Kim Wallace, director of the WIC program, said it was "uncommon for a person with a particular strongly held value to be as tenacious" as BrightSpirit was. Wallace was also impressed with BrightSpirit’s willingness to pursue change through WIC’s established procedures.

"This was the first time an organic product was included in the WIC program in Washington," Wallace said.

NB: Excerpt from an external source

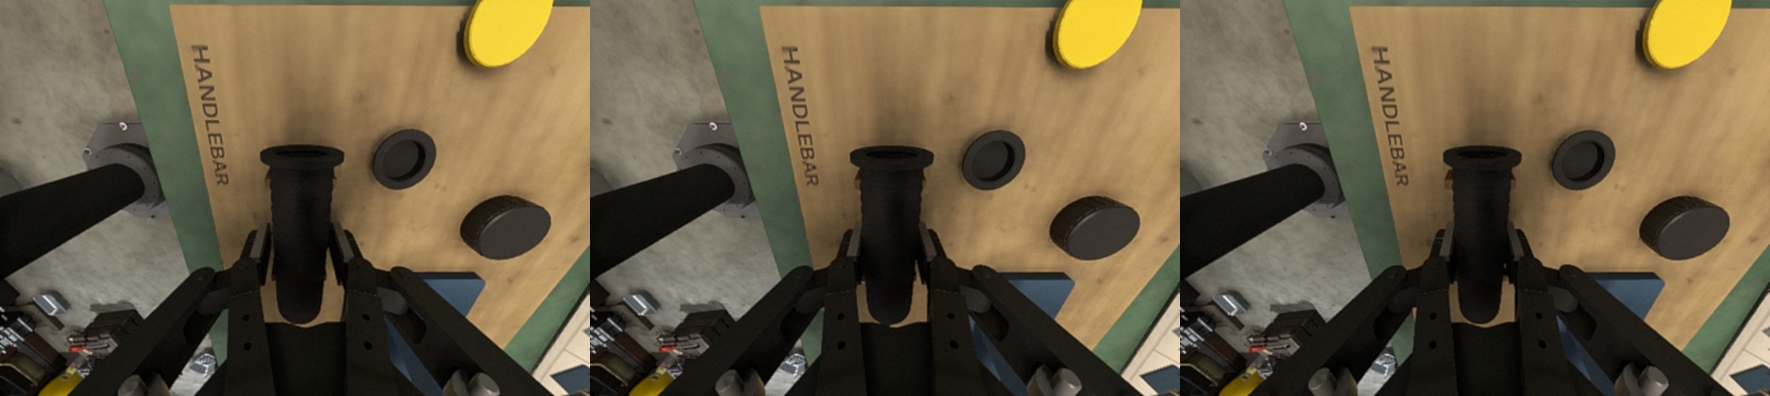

Concerns about adding organic products mostly center around cost. However, Wallace said it was a risk WIC was willing to take, largely because of all the petitions, letters and emails presented by BrightSpirit’s group from people saying they wanted organic milk.

That success made BrightSpirit believe in one person’s ability to effect large-scale change. "I was floored. I’m just this poverty-striken farm mom and I’m talking to these important people."

One policy of PEACH is not to criticize products without offering alternatives. For example, BrightSpirit said, instead of using chemical-laden window cleaners, people can use vinegar and water or lemon juice. PEACH publishes a monthly newsletter, PEACH Pulp, in which it offers product reviews and alternative choices, along with recipes and other items.

BrightSpirit also teaches classes on how to research the ingredients in products. She teaches her volunteers not to judge their customers’ food choices because everyone makes change at their own pace.

One day, she hopes to develop a database with information on thousands of products, where people can research the items they use and consume.

"The work," she said, "is vast and synergistic and really bigger than life, considering how young it is."